Contexte Méthodologique
Mes sources sont un entretien avec Mme Gianni et sa fille, deux observations lors d'une toilette par deux infirmières différentes, ensuite trois passages au moment d'une séance de kiné, le tout étalé sur une année, de septembre 2011 à septembre 2012 (Monsieur Gianni décèdera début janvier 2013). Après le soin justifiant ma présence, je suis chaque fois restée pour le repas qui suivait de Mr Gianni (petit déjeuner après la toilette, dîner après la kiné, ce qui m'a donné l'occasion de rencontrer les gardes (Catou et Aimée). J'ai par ailleurs eu un entretien avec l'infirmière de référence et avec le kiné. J'ai participé à une réunion de l'équipe infirmière intervenant chez les Gianni.
Vignette

Mme Gianni, reconnait la présence de Mr Gianni, le fait qu'il fasse la différence entre les personnes qui en prennent soin, qu'il aime certaines choses et d'autres pas. Mme Gianni est attentive à ce que les gardes respectent ces désirs de son mari : elle explique par exemple à Aimée qui n'est là que depuis une semaine que si son mari tire sa main vers la droite, c'est qu'il veut aller vers le fauteuil faire la sieste ou qu'il faut être attentive à son rythme en lui donnant à manger (« on a toutes tendance à aller trop vite »).

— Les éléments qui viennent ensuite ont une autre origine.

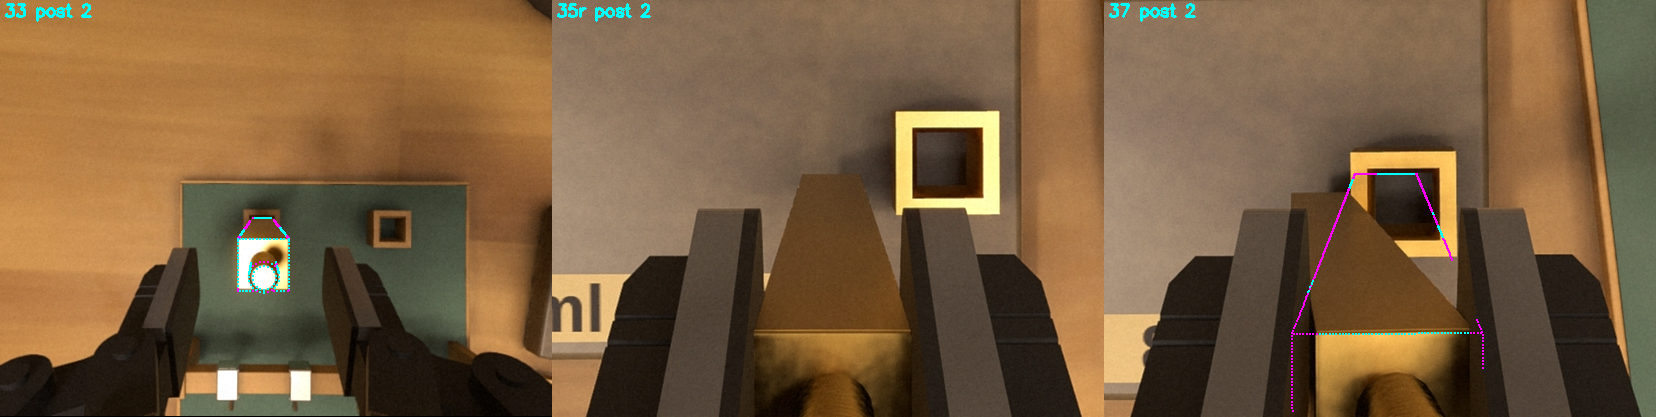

Il est considéré comme un interlocuteur, que son épouse a le souci d'intégrer dans les conversations qui se tiennent en sa présence, par exemple :

Après le repas de Mr Gianni, on reste à table à parler, Catou [une des gardes], moi et Mme Gianni qui tient la main de son mari, avec une façon assez souple de l'intégrer régulièrement dans l'échange : « ça va ? » « Tu as bien mangé ? » Catou aussi le sollicite : « qu'est-ce que vous voulez faire, Mr Gianni ? Un peu marcher ? la sieste ? » Lui est très présent, prend des mains, les miennes aussi.

Mme Gianni lui donne parfois des signes de tendresse, auxquels il semble sensible :

Après le petit déjeuner, Mr Gianni finit par ouvrir les yeux, en particulier lorsque sa femme lui parle, qu'elle vient à un moment mettre sa tête contre la sienne, très gentiment, d'une tendresse un peu bourrue qui me touche beaucoup.

Sa tenue fait l'objet d'une attention particulière, ritualisant le respect qui lui est dû. Après la toilette faite par Josiane, Mme s'approche de son mari et lui dit :

« Bon, je vais mettre un peu d'ordre dans tout ça, parce qu'avec Josiane… ! » Elle tire bien sur la chemise, le pantalon, vérifie la protection, …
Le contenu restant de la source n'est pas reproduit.